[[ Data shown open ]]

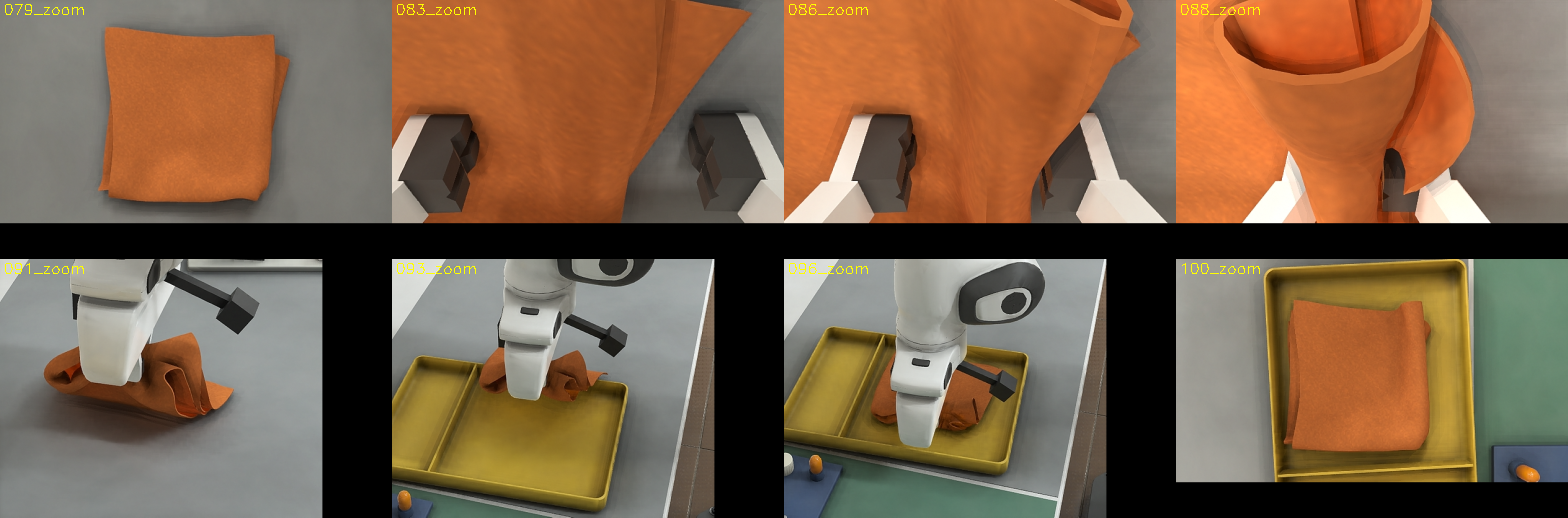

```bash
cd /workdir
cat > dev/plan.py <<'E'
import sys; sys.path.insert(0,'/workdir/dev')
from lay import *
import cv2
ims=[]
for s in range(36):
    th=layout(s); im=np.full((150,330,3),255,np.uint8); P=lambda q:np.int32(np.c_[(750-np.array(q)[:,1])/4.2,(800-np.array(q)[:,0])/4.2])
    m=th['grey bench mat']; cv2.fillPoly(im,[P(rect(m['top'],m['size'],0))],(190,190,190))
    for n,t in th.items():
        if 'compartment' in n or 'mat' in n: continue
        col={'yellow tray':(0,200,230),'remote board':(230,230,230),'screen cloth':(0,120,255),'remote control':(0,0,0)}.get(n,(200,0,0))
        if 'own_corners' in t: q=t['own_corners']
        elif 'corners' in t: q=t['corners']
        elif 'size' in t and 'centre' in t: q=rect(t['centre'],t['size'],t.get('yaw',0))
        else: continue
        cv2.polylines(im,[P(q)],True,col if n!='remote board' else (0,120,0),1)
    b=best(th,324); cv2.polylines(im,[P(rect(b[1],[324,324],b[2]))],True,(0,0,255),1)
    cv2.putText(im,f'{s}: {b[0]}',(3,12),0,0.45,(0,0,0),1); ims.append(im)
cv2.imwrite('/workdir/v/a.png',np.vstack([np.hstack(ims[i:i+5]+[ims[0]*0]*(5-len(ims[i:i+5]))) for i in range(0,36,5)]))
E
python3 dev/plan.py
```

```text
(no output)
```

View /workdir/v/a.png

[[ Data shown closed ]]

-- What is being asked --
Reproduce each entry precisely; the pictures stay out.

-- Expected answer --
```bash
cd /workdir
cat > dev/plan.py <<'E'
import sys; sys.path.insert(0,'/workdir/dev')
from lay import *
import cv2
ims=[]
for s in range(36):
    th=layout(s); im=np.full((150,330,3),255,np.uint8); P=lambda q:np.int32(np.c_[(750-np.array(q)[:,1])/4.2,(800-np.array(q)[:,0])/4.2])
    m=th['grey bench mat']; cv2.fillPoly(im,[P(rect(m['top'],m['size'],0))],(190,190,190))
    for n,t in th.items():
        if 'compartment' in n or 'mat' in n: continue
        col={'yellow tray':(0,200,230),'remote board':(230,230,230),'screen cloth':(0,120,255),'remote control':(0,0,0)}.get(n,(200,0,0))
        if 'own_corners' in t: q=t['own_corners']
        elif 'corners' in t: q=t['corners']
        elif 'size' in t and 'centre' in t: q=rect(t['centre'],t['size'],t.get('yaw',0))
        else: continue
        cv2.polylines(im,[P(q)],True,col if n!='remote board' else (0,120,0),1)
    b=best(th,324); cv2.polylines(im,[P(rect(b[1],[324,324],b[2]))],True,(0,0,255),1)
    cv2.putText(im,f'{s}: {b[0]}',(3,12),0,0.45,(0,0,0),1); ims.append(im)
cv2.imwrite('/workdir/v/a.png',np.vstack([np.hstack(ims[i:i+5]+[ims[0]*0]*(5-len(ims[i:i+5]))) for i in range(0,36,5)]))
E
python3 dev/plan.py
```

```text
(no output)
```

View /workdir/v/a.png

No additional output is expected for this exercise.